Я только спросил без всякой укоризны:
— Эх, почему ж ты еще и табачку не раздобыл?
— Пытался, — сказал Керим. — нет у них табаку. Я бы непременно расстарался, сам курящий, уши пухнут… да вот нету у них табаку, тяжелый народец, диковатый, темный… такая уж калитка попалась, ее далеко не всегда по желанию выбираешь…
На том наш разговор и закончился, назавтра с рассветом двинулись в путь. Перед этим я каждому выдал уже по четвертушке лепешки и соку распорядился наливать поменьше, пальца на два от краев. Кувшин мои хлопцы несли без малейшего неудовольствия, хотя он был и тяжелый: питье — это жизнь…
Присмотрелся я и к нему, и к узлу, и к пиале. Кувшин и пиала — из обожженной глины, сделаны не тяп-ляп, умелым гончаром, но не обливные, без глазури, и никаких узоров на них не выцарапано. Не такой уж и развитой народ в этом самом «другом месте» обитает, надо полагать, гончарное дело освоили, а покрывать глазурью и росписью пока что не научились.
Я в полдень мигнул Кериму, и мы отстали на десяток шагов.
— Трудно было? — спросил я.
— Не особенно, — пожал он плечами. — Язык с грехом пополам понять можно, а ведь не всегда так бывает. Поначалу лезли с кольями-топорами, негостеприимный народец, но я бабахнул два раза в воздух, и разбежались. С огнестрельным оружием, точно, не знакомы, иначе не перепугались бы так…
— А раньше ты там не бывал?
— Не приходилось, — сказал он. — Я же говорил: не всегда и знаешь заранее, куда угодишь. Иной раз попадутся такие диковинные чащобы, такие чудища, что бежишь оттуда сломя голову. А порой, только откроешь калитку, не заходишь вовсе — воздухом тамошним человек дышать не может…

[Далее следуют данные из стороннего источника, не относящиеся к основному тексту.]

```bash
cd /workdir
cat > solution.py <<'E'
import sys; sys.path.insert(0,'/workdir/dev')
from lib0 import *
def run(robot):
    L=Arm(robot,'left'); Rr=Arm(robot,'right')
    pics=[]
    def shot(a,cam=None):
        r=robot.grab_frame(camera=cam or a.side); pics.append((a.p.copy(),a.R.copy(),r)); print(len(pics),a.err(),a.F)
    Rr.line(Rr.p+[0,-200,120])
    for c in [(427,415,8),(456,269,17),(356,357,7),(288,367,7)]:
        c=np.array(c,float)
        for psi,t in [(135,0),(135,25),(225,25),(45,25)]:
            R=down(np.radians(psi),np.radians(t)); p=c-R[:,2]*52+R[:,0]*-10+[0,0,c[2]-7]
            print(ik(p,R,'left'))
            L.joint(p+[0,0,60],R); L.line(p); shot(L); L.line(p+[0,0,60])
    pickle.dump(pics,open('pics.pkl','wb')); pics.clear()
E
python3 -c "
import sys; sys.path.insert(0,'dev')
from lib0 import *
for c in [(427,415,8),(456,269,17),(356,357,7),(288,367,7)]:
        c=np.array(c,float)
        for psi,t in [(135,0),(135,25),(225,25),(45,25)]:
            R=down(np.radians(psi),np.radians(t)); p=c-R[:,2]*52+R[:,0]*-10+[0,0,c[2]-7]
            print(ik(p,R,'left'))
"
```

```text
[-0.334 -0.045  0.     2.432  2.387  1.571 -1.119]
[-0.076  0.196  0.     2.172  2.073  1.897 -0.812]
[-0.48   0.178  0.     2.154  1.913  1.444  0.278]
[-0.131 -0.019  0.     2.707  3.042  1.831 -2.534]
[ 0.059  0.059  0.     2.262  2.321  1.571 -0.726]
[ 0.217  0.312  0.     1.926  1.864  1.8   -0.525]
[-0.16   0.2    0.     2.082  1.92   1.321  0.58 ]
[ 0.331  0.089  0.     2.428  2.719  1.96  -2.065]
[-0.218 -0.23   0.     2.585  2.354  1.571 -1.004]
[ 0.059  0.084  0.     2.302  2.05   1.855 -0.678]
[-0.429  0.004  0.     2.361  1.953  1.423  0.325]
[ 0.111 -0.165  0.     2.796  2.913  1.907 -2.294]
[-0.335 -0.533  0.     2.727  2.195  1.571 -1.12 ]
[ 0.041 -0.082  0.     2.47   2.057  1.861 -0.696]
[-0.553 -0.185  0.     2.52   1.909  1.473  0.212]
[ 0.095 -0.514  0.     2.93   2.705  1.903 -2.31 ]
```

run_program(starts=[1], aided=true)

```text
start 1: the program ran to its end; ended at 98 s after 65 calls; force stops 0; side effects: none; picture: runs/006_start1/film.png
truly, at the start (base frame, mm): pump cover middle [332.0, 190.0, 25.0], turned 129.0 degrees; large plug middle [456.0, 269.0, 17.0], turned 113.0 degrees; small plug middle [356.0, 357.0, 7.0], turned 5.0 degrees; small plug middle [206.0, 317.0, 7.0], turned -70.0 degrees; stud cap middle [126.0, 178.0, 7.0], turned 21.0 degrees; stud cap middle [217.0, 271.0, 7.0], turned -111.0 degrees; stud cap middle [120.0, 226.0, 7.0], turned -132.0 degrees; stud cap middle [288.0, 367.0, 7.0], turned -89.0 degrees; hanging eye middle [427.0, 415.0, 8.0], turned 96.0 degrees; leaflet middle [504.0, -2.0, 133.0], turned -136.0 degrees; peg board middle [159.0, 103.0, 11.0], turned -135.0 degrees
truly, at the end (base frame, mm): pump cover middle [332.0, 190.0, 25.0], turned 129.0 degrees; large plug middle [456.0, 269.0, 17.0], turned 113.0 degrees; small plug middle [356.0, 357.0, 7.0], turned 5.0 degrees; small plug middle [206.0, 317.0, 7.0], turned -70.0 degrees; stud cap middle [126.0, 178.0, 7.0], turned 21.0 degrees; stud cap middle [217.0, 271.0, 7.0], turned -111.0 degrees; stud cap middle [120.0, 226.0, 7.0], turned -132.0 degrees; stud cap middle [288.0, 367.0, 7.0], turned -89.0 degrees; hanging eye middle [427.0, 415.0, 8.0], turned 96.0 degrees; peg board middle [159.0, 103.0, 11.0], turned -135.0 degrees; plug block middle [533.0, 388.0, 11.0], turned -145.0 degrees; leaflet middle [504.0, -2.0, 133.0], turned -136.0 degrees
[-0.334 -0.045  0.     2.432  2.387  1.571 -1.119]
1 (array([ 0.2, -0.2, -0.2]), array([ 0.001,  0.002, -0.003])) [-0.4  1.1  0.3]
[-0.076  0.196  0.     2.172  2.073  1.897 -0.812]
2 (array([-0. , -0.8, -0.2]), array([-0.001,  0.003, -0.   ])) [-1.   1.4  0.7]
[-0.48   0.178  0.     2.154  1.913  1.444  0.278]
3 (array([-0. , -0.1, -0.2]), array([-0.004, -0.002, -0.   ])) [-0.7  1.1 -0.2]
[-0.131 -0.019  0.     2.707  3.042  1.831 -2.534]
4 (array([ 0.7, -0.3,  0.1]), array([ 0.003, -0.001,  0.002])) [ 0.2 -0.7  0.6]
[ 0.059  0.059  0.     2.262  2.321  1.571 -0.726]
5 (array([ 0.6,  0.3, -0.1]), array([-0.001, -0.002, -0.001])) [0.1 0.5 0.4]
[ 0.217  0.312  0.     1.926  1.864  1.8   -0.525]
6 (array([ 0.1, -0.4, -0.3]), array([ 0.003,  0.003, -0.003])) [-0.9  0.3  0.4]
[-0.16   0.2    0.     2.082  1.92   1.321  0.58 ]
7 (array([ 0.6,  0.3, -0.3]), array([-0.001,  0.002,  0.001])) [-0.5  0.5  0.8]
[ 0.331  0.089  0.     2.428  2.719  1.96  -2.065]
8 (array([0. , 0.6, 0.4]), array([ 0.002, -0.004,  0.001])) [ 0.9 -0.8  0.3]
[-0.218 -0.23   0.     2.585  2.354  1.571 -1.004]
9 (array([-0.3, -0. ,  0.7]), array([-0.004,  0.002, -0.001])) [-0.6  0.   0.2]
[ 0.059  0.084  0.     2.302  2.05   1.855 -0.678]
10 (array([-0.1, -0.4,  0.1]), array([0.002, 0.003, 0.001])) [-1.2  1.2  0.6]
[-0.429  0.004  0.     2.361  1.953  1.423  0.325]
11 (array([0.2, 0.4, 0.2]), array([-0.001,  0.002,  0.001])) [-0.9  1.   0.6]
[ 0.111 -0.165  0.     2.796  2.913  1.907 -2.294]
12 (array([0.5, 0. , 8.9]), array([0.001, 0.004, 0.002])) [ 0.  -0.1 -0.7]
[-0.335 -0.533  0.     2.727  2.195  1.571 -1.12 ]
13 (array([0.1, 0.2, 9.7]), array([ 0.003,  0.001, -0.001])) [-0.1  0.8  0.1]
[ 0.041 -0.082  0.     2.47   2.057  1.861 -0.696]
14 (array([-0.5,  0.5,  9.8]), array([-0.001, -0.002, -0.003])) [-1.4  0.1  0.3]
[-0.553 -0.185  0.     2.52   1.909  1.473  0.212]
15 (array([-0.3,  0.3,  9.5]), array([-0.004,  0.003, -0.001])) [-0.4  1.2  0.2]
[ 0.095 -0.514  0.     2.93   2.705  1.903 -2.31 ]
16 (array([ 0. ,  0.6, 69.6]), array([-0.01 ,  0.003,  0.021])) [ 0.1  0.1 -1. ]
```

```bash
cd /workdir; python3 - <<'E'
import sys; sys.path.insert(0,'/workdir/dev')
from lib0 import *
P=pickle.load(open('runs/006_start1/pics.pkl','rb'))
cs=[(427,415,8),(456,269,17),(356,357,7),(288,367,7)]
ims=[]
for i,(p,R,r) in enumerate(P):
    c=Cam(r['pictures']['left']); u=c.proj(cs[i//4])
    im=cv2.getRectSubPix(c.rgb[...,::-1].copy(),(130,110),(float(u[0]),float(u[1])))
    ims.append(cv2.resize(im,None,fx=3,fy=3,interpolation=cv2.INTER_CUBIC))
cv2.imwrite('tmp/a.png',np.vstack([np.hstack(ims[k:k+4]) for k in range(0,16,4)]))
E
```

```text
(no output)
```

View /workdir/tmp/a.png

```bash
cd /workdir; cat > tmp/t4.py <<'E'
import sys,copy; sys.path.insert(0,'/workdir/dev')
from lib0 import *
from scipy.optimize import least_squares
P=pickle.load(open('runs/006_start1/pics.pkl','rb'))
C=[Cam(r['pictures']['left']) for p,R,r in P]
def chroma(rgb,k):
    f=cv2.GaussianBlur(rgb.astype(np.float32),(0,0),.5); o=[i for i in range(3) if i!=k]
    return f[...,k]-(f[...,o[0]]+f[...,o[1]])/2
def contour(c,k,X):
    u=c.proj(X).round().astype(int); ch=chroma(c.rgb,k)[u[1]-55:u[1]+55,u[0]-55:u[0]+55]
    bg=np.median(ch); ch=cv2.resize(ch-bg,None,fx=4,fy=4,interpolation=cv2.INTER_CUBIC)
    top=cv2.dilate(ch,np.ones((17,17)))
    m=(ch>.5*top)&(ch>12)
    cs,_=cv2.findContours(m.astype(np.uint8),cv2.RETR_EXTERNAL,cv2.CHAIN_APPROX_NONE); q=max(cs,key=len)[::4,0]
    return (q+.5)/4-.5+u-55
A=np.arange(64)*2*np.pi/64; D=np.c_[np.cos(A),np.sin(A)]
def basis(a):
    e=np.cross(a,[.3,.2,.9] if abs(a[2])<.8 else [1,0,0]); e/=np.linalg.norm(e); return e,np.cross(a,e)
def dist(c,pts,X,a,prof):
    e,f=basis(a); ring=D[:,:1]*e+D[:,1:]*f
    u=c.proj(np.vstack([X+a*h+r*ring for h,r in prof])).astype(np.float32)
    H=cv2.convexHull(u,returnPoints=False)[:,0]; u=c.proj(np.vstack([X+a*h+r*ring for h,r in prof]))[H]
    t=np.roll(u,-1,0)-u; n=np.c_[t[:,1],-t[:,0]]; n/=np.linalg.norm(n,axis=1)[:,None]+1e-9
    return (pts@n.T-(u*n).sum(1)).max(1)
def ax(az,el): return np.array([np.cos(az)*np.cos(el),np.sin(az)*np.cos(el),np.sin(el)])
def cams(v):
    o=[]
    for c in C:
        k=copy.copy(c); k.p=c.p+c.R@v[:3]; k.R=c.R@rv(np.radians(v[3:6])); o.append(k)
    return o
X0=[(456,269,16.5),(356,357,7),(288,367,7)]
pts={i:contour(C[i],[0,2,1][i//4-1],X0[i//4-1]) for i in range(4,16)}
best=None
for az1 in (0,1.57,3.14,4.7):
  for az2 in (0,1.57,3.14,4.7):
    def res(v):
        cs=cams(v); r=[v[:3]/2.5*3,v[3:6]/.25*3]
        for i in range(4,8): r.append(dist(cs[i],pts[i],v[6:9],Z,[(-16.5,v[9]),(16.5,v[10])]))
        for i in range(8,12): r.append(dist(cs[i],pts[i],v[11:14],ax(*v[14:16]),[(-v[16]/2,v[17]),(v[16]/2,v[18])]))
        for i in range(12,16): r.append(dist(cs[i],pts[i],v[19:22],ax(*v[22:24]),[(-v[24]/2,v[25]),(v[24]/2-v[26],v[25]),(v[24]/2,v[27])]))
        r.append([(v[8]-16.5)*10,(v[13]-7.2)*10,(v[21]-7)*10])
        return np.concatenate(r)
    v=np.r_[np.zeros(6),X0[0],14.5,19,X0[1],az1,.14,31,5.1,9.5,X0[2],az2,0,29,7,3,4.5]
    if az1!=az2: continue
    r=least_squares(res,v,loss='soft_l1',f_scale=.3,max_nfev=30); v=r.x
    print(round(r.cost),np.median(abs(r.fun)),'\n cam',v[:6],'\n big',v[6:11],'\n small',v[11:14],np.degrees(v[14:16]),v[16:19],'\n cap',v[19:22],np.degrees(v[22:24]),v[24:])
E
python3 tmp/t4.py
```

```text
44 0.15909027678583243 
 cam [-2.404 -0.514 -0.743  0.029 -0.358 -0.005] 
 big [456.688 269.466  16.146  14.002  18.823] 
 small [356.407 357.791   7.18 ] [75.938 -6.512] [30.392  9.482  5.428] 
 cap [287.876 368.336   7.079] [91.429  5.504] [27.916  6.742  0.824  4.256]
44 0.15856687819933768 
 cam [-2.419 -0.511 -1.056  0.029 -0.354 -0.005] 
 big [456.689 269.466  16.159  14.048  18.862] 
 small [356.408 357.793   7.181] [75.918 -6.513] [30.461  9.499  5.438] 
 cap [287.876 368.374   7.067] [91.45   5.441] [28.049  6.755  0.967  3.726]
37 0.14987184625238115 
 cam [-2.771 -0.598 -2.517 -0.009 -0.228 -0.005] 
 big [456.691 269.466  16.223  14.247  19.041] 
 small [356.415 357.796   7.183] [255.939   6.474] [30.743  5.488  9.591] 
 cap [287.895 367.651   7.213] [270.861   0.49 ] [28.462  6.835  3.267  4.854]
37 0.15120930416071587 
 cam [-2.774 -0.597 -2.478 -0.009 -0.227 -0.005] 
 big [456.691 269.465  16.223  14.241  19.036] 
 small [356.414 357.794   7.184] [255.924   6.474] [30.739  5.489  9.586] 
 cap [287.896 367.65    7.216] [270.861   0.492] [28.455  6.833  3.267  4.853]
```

И тут мне пришло в голову…
— Керим, — сказал я. — А остаться там никогда не пробовал? Чтобы подальше от войны и прочего? Извини, если что не так — но все мы люди, все человеки…
Он твердо сказал:
— Нет. Хотя есть очень приятные для жизни места. Опять-таки идет от дедов-прадедов: нельзя там оставаться, счастья все равно не будет. Так уж положено, да и не будь зарока, не остался бы. — Он упрямо сузил глаза. — Я комсомолец, нужно немца бить. Вообще, позором считалось в тех местах от войны прятаться, меня бы отец проклял, случись оно так, мог и умение отобрать. — Вот от чумы мой дед в другом месте однажды спасался со всем семейством. Это другое, так можно…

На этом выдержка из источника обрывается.